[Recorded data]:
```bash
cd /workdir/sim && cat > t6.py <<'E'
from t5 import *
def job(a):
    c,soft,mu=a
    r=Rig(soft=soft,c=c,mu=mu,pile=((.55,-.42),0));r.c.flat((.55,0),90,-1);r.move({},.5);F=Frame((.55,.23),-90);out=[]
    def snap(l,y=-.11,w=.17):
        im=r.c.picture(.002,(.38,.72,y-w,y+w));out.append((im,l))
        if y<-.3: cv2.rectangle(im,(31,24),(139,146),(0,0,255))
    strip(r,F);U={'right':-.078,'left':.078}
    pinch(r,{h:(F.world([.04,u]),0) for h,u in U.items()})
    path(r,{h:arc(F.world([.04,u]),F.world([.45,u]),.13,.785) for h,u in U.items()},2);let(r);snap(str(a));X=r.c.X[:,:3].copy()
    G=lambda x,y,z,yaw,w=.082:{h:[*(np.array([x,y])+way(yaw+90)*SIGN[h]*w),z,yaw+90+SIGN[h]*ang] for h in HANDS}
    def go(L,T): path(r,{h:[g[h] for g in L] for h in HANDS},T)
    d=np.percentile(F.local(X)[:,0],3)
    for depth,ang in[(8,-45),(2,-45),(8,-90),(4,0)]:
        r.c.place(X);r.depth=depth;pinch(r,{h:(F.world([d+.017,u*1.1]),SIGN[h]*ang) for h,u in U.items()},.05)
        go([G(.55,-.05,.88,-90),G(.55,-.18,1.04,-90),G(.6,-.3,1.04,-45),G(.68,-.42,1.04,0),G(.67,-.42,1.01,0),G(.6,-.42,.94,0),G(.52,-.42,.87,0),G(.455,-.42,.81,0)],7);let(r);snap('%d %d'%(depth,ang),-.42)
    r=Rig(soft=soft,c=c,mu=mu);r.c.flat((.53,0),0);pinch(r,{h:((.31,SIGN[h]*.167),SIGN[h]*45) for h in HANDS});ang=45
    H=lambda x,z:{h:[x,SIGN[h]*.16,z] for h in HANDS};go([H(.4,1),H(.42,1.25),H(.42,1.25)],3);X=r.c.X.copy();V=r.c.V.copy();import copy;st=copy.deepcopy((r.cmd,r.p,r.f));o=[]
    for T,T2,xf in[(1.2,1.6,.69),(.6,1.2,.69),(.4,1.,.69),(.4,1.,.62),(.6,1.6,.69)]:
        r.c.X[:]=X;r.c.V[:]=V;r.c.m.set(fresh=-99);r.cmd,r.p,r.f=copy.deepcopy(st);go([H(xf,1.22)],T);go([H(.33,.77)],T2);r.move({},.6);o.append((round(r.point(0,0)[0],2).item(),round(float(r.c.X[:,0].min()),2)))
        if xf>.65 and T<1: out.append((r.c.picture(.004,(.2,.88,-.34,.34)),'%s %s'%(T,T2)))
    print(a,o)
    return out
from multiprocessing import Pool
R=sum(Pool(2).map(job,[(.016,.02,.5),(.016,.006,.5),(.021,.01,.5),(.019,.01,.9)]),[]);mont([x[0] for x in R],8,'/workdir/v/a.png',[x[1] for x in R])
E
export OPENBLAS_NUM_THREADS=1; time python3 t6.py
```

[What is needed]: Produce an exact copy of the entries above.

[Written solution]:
```bash
cd /workdir/sim && cat > t6.py <<'E'
from t5 import *
def job(a):
    c,soft,mu=a
    r=Rig(soft=soft,c=c,mu=mu,pile=((.55,-.42),0));r.c.flat((.55,0),90,-1);r.move({},.5);F=Frame((.55,.23),-90);out=[]
    def snap(l,y=-.11,w=.17):
        im=r.c.picture(.002,(.38,.72,y-w,y+w));out.append((im,l))
        if y<-.3: cv2.rectangle(im,(31,24),(139,146),(0,0,255))
    strip(r,F);U={'right':-.078,'left':.078}
    pinch(r,{h:(F.world([.04,u]),0) for h,u in U.items()})
    path(r,{h:arc(F.world([.04,u]),F.world([.45,u]),.13,.785) for h,u in U.items()},2);let(r);snap(str(a));X=r.c.X[:,:3].copy()
    G=lambda x,y,z,yaw,w=.082:{h:[*(np.array([x,y])+way(yaw+90)*SIGN[h]*w),z,yaw+90+SIGN[h]*ang] for h in HANDS}
    def go(L,T): path(r,{h:[g[h] for g in L] for h in HANDS},T)
    d=np.percentile(F.local(X)[:,0],3)
    for depth,ang in[(8,-45),(2,-45),(8,-90),(4,0)]:
        r.c.place(X);r.depth=depth;pinch(r,{h:(F.world([d+.017,u*1.1]),SIGN[h]*ang) for h,u in U.items()},.05)
        go([G(.55,-.05,.88,-90),G(.55,-.18,1.04,-90),G(.6,-.3,1.04,-45),G(.68,-.42,1.04,0),G(.67,-.42,1.01,0),G(.6,-.42,.94,0),G(.52,-.42,.87,0),G(.455,-.42,.81,0)],7);let(r);snap('%d %d'%(depth,ang),-.42)
    r=Rig(soft=soft,c=c,mu=mu);r.c.flat((.53,0),0);pinch(r,{h:((.31,SIGN[h]*.167),SIGN[h]*45) for h in HANDS});ang=45
    H=lambda x,z:{h:[x,SIGN[h]*.16,z] for h in HANDS};go([H(.4,1),H(.42,1.25),H(.42,1.25)],3);X=r.c.X.copy();V=r.c.V.copy();import copy;st=copy.deepcopy((r.cmd,r.p,r.f));o=[]
    for T,T2,xf in[(1.2,1.6,.69),(.6,1.2,.69),(.4,1.,.69),(.4,1.,.62),(.6,1.6,.69)]:
        r.c.X[:]=X;r.c.V[:]=V;r.c.m.set(fresh=-99);r.cmd,r.p,r.f=copy.deepcopy(st);go([H(xf,1.22)],T);go([H(.33,.77)],T2);r.move({},.6);o.append((round(r.point(0,0)[0],2).item(),round(float(r.c.X[:,0].min()),2)))
        if xf>.65 and T<1: out.append((r.c.picture(.004,(.2,.88,-.34,.34)),'%s %s'%(T,T2)))
    print(a,o)
    return out
from multiprocessing import Pool
R=sum(Pool(2).map(job,[(.016,.02,.5),(.016,.006,.5),(.021,.01,.5),(.019,.01,.9)]),[]);mont([x[0] for x in R],8,'/workdir/v/a.png',[x[1] for x in R])
E
export OPENBLAS_NUM_THREADS=1; time python3 t6.py
```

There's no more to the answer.